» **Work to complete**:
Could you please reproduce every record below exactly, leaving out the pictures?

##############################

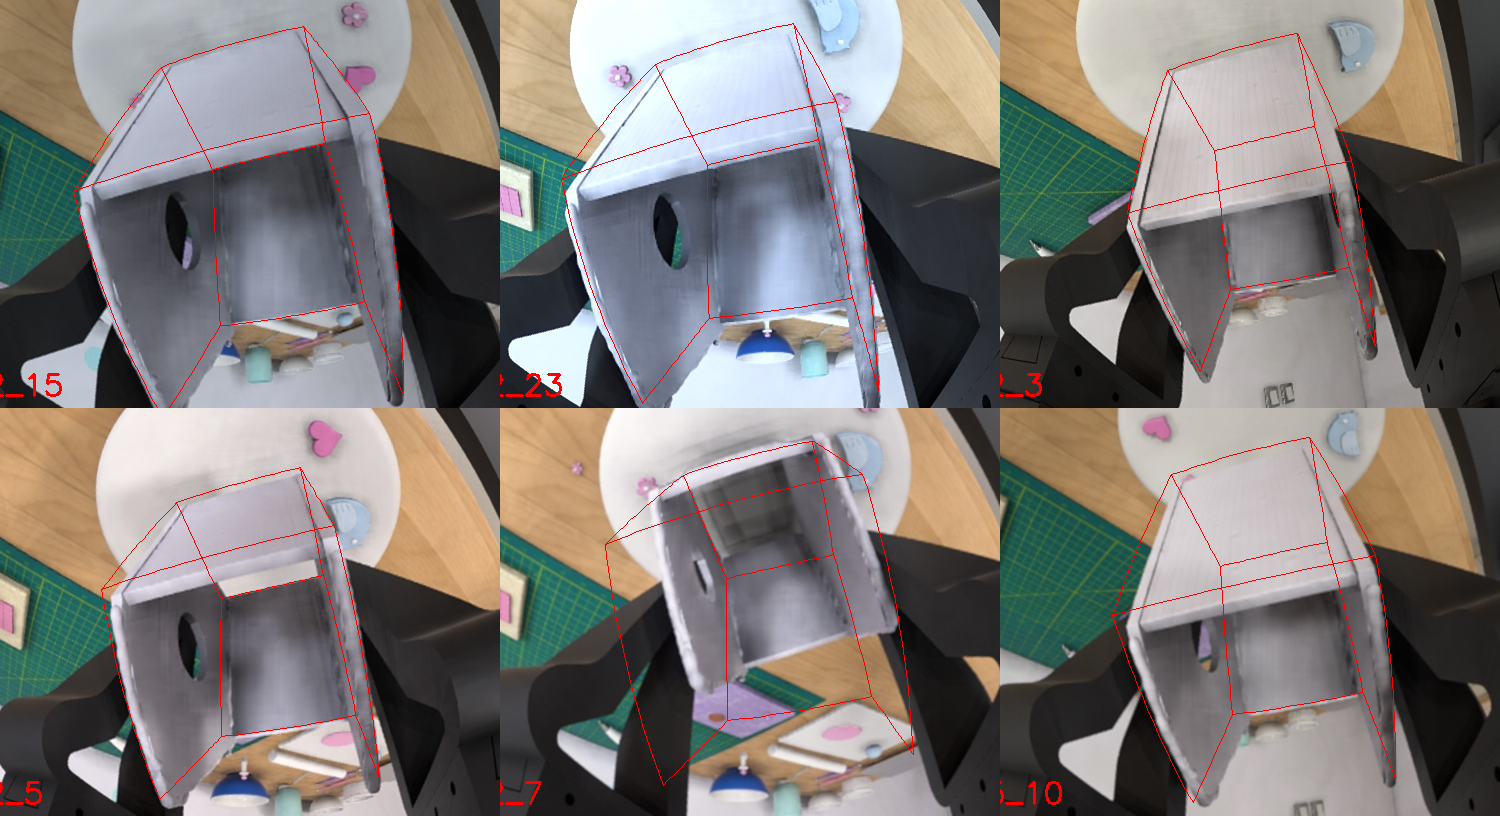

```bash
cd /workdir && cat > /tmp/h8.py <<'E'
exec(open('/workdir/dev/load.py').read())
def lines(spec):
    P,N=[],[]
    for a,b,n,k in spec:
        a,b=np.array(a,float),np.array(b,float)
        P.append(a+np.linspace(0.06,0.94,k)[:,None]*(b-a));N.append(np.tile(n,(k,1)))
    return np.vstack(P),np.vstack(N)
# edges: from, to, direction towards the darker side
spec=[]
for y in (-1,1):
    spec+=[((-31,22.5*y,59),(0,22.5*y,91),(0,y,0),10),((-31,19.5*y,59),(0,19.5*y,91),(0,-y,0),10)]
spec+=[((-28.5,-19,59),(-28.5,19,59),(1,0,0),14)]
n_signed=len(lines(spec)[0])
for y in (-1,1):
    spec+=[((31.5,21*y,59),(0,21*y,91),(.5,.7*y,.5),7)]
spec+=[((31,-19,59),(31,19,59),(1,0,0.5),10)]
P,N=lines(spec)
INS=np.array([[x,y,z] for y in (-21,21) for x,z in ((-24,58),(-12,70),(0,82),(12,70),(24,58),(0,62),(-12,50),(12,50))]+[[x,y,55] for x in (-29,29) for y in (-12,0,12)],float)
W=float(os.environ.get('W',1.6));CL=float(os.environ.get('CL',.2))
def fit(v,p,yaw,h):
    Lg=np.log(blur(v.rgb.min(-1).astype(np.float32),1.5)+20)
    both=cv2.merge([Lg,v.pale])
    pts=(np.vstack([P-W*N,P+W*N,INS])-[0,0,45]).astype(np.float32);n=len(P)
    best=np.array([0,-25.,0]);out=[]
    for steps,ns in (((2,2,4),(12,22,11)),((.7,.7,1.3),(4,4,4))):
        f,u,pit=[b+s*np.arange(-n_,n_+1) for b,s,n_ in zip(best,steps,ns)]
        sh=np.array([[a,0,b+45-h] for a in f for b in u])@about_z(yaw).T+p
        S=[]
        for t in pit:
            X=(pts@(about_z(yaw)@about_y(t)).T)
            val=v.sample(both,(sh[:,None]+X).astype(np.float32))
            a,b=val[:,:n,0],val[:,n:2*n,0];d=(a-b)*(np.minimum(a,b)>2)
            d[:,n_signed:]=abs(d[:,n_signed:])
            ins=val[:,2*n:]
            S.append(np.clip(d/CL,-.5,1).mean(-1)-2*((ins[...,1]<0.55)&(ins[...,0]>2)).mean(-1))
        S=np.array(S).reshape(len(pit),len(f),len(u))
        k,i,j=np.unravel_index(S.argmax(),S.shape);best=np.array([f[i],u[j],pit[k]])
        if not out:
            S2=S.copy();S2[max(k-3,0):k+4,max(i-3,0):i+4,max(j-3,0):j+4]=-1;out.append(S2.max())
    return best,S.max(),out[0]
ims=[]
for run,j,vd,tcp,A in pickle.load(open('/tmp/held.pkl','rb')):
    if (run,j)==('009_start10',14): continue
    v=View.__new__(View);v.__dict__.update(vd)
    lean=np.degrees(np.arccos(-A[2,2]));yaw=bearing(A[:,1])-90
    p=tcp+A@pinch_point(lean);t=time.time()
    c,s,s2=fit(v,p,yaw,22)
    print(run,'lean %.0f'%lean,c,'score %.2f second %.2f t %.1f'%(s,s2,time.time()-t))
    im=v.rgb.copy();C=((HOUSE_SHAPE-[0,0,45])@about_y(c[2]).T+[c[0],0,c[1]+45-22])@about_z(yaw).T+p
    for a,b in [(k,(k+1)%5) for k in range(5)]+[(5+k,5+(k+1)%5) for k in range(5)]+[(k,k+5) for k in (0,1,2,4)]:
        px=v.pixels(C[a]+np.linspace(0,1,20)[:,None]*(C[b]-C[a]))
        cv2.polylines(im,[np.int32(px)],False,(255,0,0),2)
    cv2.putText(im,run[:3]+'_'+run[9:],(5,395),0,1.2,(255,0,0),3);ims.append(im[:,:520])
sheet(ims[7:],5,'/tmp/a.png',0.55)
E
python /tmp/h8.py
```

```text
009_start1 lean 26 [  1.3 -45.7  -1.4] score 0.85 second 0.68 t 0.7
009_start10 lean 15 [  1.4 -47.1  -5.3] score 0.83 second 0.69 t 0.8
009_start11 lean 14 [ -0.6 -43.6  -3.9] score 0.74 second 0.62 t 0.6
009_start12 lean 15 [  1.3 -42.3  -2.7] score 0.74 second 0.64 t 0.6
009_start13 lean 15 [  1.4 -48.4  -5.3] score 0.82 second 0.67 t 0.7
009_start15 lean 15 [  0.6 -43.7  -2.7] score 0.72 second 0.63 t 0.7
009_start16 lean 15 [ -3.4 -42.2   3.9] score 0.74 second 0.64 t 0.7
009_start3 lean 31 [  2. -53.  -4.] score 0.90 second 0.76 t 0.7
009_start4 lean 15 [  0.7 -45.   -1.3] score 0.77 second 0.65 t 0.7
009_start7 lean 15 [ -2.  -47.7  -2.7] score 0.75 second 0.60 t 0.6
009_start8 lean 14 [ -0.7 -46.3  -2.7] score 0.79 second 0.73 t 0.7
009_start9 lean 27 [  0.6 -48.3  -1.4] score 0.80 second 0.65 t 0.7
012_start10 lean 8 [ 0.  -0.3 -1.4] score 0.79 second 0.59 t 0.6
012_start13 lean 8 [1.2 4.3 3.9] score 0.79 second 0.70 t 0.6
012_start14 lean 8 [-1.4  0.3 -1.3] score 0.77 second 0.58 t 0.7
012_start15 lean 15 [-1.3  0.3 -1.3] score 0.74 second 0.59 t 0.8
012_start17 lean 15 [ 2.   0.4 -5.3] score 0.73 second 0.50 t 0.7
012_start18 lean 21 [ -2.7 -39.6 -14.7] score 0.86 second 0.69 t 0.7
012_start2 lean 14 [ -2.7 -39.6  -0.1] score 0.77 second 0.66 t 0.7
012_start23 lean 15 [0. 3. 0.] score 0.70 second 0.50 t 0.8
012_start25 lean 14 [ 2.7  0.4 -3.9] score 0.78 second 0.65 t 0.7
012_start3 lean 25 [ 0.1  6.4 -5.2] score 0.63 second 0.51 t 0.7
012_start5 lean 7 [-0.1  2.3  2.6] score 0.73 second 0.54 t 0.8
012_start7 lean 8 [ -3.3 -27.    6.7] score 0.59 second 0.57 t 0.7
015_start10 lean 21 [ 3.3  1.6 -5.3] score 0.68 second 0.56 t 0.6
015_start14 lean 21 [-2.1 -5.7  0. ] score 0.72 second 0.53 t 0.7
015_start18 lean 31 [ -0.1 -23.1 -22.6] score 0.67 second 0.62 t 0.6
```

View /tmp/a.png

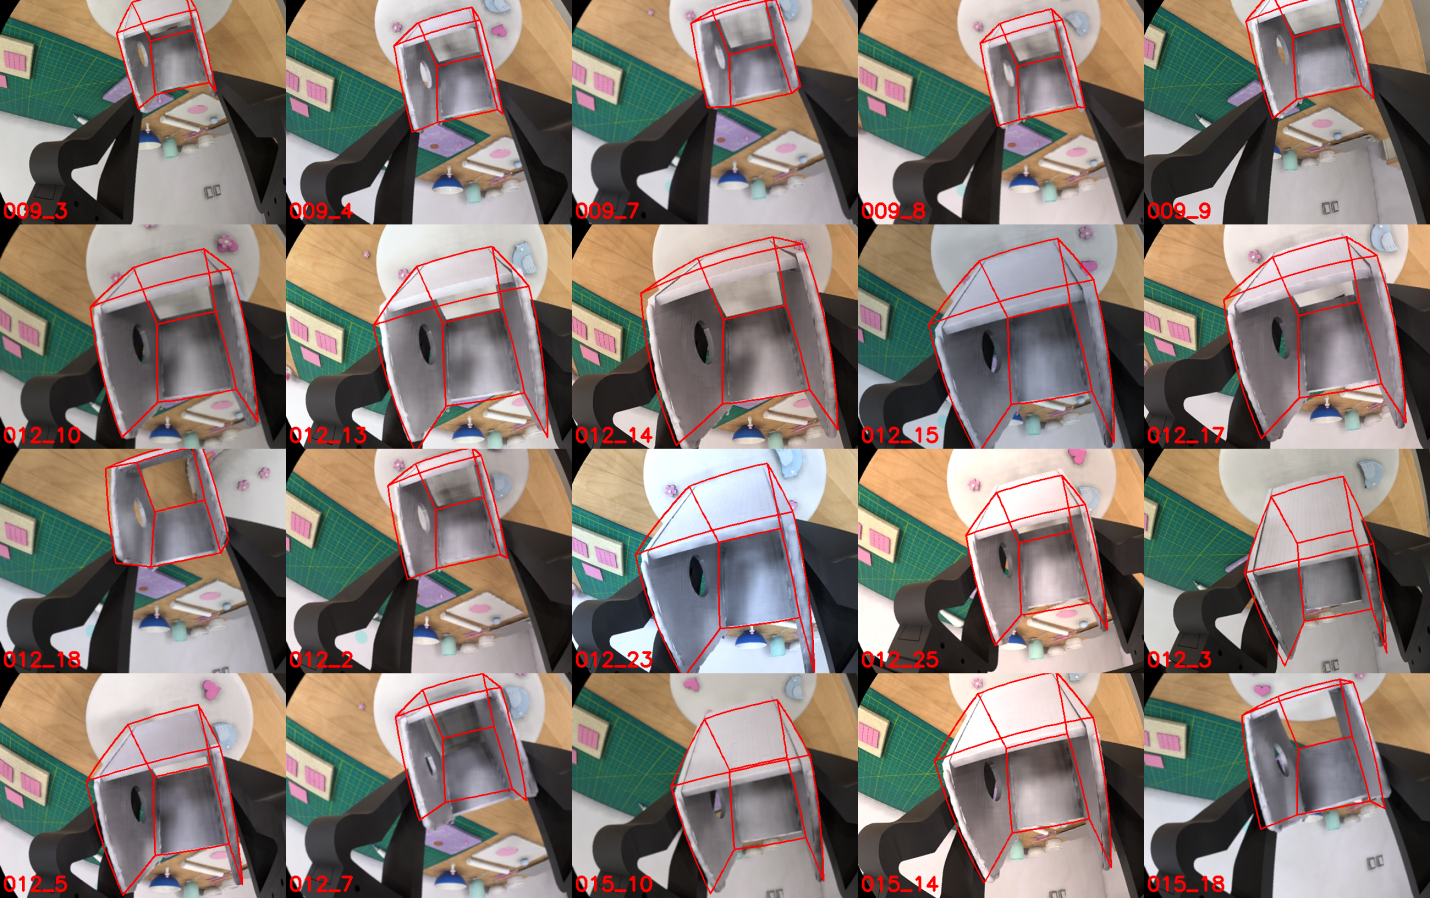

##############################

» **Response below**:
```bash
cd /workdir && cat > /tmp/h8.py <<'E'
exec(open('/workdir/dev/load.py').read())
def lines(spec):
    P,N=[],[]
    for a,b,n,k in spec:
        a,b=np.array(a,float),np.array(b,float)
        P.append(a+np.linspace(0.06,0.94,k)[:,None]*(b-a));N.append(np.tile(n,(k,1)))
    return np.vstack(P),np.vstack(N)
# edges: from, to, direction towards the darker side
spec=[]
for y in (-1,1):
    spec+=[((-31,22.5*y,59),(0,22.5*y,91),(0,y,0),10),((-31,19.5*y,59),(0,19.5*y,91),(0,-y,0),10)]
spec+=[((-28.5,-19,59),(-28.5,19,59),(1,0,0),14)]
n_signed=len(lines(spec)[0])
for y in (-1,1):
    spec+=[((31.5,21*y,59),(0,21*y,91),(.5,.7*y,.5),7)]
spec+=[((31,-19,59),(31,19,59),(1,0,0.5),10)]
P,N=lines(spec)
INS=np.array([[x,y,z] for y in (-21,21) for x,z in ((-24,58),(-12,70),(0,82),(12,70),(24,58),(0,62),(-12,50),(12,50))]+[[x,y,55] for x in (-29,29) for y in (-12,0,12)],float)
W=float(os.environ.get('W',1.6));CL=float(os.environ.get('CL',.2))
def fit(v,p,yaw,h):
    Lg=np.log(blur(v.rgb.min(-1).astype(np.float32),1.5)+20)
    both=cv2.merge([Lg,v.pale])
    pts=(np.vstack([P-W*N,P+W*N,INS])-[0,0,45]).astype(np.float32);n=len(P)
    best=np.array([0,-25.,0]);out=[]
    for steps,ns in (((2,2,4),(12,22,11)),((.7,.7,1.3),(4,4,4))):
        f,u,pit=[b+s*np.arange(-n_,n_+1) for b,s,n_ in zip(best,steps,ns)]
        sh=np.array([[a,0,b+45-h] for a in f for b in u])@about_z(yaw).T+p
        S=[]
        for t in pit:
            X=(pts@(about_z(yaw)@about_y(t)).T)
            val=v.sample(both,(sh[:,None]+X).astype(np.float32))
            a,b=val[:,:n,0],val[:,n:2*n,0];d=(a-b)*(np.minimum(a,b)>2)
            d[:,n_signed:]=abs(d[:,n_signed:])
            ins=val[:,2*n:]
            S.append(np.clip(d/CL,-.5,1).mean(-1)-2*((ins[...,1]<0.55)&(ins[...,0]>2)).mean(-1))
        S=np.array(S).reshape(len(pit),len(f),len(u))
        k,i,j=np.unravel_index(S.argmax(),S.shape);best=np.array([f[i],u[j],pit[k]])
        if not out:
            S2=S.copy();S2[max(k-3,0):k+4,max(i-3,0):i+4,max(j-3,0):j+4]=-1;out.append(S2.max())
    return best,S.max(),out[0]
ims=[]
for run,j,vd,tcp,A in pickle.load(open('/tmp/held.pkl','rb')):
    if (run,j)==('009_start10',14): continue
    v=View.__new__(View);v.__dict__.update(vd)
    lean=np.degrees(np.arccos(-A[2,2]));yaw=bearing(A[:,1])-90
    p=tcp+A@pinch_point(lean);t=time.time()
    c,s,s2=fit(v,p,yaw,22)
    print(run,'lean %.0f'%lean,c,'score %.2f second %.2f t %.1f'%(s,s2,time.time()-t))
    im=v.rgb.copy();C=((HOUSE_SHAPE-[0,0,45])@about_y(c[2]).T+[c[0],0,c[1]+45-22])@about_z(yaw).T+p
    for a,b in [(k,(k+1)%5) for k in range(5)]+[(5+k,5+(k+1)%5) for k in range(5)]+[(k,k+5) for k in (0,1,2,4)]:
        px=v.pixels(C[a]+np.linspace(0,1,20)[:,None]*(C[b]-C[a]))
        cv2.polylines(im,[np.int32(px)],False,(255,0,0),2)
    cv2.putText(im,run[:3]+'_'+run[9:],(5,395),0,1.2,(255,0,0),3);ims.append(im[:,:520])
sheet(ims[7:],5,'/tmp/a.png',0.55)
E
python /tmp/h8.py
```

```text
009_start1 lean 26 [  1.3 -45.7  -1.4] score 0.85 second 0.68 t 0.7
009_start10 lean 15 [  1.4 -47.1  -5.3] score 0.83 second 0.69 t 0.8
009_start11 lean 14 [ -0.6 -43.6  -3.9] score 0.74 second 0.62 t 0.6
009_start12 lean 15 [  1.3 -42.3  -2.7] score 0.74 second 0.64 t 0.6
009_start13 lean 15 [  1.4 -48.4  -5.3] score 0.82 second 0.67 t 0.7
009_start15 lean 15 [  0.6 -43.7  -2.7] score 0.72 second 0.63 t 0.7
009_start16 lean 15 [ -3.4 -42.2   3.9] score 0.74 second 0.64 t 0.7
009_start3 lean 31 [  2. -53.  -4.] score 0.90 second 0.76 t 0.7
009_start4 lean 15 [  0.7 -45.   -1.3] score 0.77 second 0.65 t 0.7
009_start7 lean 15 [ -2.  -47.7  -2.7] score 0.75 second 0.60 t 0.6
009_start8 lean 14 [ -0.7 -46.3  -2.7] score 0.79 second 0.73 t 0.7
009_start9 lean 27 [  0.6 -48.3  -1.4] score 0.80 second 0.65 t 0.7
012_start10 lean 8 [ 0.  -0.3 -1.4] score 0.79 second 0.59 t 0.6
012_start13 lean 8 [1.2 4.3 3.9] score 0.79 second 0.70 t 0.6
012_start14 lean 8 [-1.4  0.3 -1.3] score 0.77 second 0.58 t 0.7
012_start15 lean 15 [-1.3  0.3 -1.3] score 0.74 second 0.59 t 0.8
012_start17 lean 15 [ 2.   0.4 -5.3] score 0.73 second 0.50 t 0.7
012_start18 lean 21 [ -2.7 -39.6 -14.7] score 0.86 second 0.69 t 0.7
012_start2 lean 14 [ -2.7 -39.6  -0.1] score 0.77 second 0.66 t 0.7
012_start23 lean 15 [0. 3. 0.] score 0.70 second 0.50 t 0.8
012_start25 lean 14 [ 2.7  0.4 -3.9] score 0.78 second 0.65 t 0.7
012_start3 lean 25 [ 0.1  6.4 -5.2] score 0.63 second 0.51 t 0.7
012_start5 lean 7 [-0.1  2.3  2.6] score 0.73 second 0.54 t 0.8
012_start7 lean 8 [ -3.3 -27.    6.7] score 0.59 second 0.57 t 0.7
015_start10 lean 21 [ 3.3  1.6 -5.3] score 0.68 second 0.56 t 0.6
015_start14 lean 21 [-2.1 -5.7  0. ] score 0.72 second 0.53 t 0.7
015_start18 lean 31 [ -0.1 -23.1 -22.6] score 0.67 second 0.62 t 0.6
```

View /tmp/a.png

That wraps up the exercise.